Costruirselo vuol dire mediare, dialogare con le istituzioni, andare a riunioni, perdere tempo, parlare con le persone, cooptarle, lavorare per ciò in cui si crede..e spesso nemmeno raccoglierne i frutti, ma esserne comunque fieri, perché li raccoglierà qualcuno dopo di noi.

Inventando un altro finale, il professor Keating avrebbe potuto impegnarsi insieme ai ragazzi per discutere col Preside di modifiche graduali in seno alla scuola, o cercare di ambire lui stesso al ruolo di Preside, se desiderava cambiare alcune cose, anziché muoversi a sua insaputa, spingendo i ragazzi a voli pindarici destinati ad infrangersi non appena a contatto con la scottante realtà.
Il papà della lettera avrebbe potuto cercare di partecipare a gruppi, già esistenti peraltro, che aprono tavoli di confronto con insegnanti e dirigenti sui metodi scolastici e cercano di svecchiare il sistema, anziché insegnare a suo figlio che se qualcosa non piace, è possibile semplicemente eluderla.
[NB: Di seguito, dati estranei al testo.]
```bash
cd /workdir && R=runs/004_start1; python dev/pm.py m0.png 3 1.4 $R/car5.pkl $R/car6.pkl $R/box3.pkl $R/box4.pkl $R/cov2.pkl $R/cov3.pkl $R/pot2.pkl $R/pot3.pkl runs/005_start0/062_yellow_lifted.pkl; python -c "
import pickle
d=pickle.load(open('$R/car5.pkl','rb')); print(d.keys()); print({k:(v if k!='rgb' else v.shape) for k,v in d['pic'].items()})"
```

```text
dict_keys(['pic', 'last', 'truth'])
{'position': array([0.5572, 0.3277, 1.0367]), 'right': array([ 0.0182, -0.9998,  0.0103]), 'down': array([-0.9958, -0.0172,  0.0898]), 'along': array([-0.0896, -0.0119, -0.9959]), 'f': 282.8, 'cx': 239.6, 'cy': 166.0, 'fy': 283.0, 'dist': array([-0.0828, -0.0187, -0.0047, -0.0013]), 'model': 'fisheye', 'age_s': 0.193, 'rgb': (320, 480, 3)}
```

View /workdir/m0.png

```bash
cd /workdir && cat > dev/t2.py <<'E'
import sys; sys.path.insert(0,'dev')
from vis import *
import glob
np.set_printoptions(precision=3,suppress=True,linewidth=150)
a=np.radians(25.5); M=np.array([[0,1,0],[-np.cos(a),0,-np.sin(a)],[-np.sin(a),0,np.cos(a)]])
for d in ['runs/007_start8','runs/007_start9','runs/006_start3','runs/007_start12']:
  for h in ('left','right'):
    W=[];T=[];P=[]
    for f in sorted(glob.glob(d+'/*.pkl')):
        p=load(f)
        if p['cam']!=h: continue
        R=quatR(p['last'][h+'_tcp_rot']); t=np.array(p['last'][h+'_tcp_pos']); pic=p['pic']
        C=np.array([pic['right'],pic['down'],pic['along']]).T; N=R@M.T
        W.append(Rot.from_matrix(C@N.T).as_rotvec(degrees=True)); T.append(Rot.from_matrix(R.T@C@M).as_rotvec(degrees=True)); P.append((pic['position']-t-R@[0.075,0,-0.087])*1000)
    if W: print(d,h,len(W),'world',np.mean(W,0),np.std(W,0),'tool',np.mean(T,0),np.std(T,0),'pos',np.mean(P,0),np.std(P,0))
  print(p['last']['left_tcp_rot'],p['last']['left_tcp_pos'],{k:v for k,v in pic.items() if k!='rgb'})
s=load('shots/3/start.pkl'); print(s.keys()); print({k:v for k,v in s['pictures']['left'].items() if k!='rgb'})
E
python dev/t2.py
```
Tornando alla metafora della barchetta, concludo riportando qui la strofa successiva della poesia che chiude il film:
O Capitano! Mio Capitano!”
“Il nostro viaggio tremendo è terminato,
la nave ha superato ogni ostacolo, l’ambìto premio è conquistato”,

e dico che auspico meno disobbedienti passivi e più adulti Capitani, in grado di guidare i ragazzi a comprendere che l’oceano bisogna conoscerlo, rispettarlo, e navigarlo onda per onda, bagnandosi, patendo il mal di mare, accettando anche di deviare a volte la rotta, se occorre, per poter arrivare in porto sani e salvi, e poter così a propria volta raccontare la via faticosamente percorsa, e condividerla a beneficio di altri.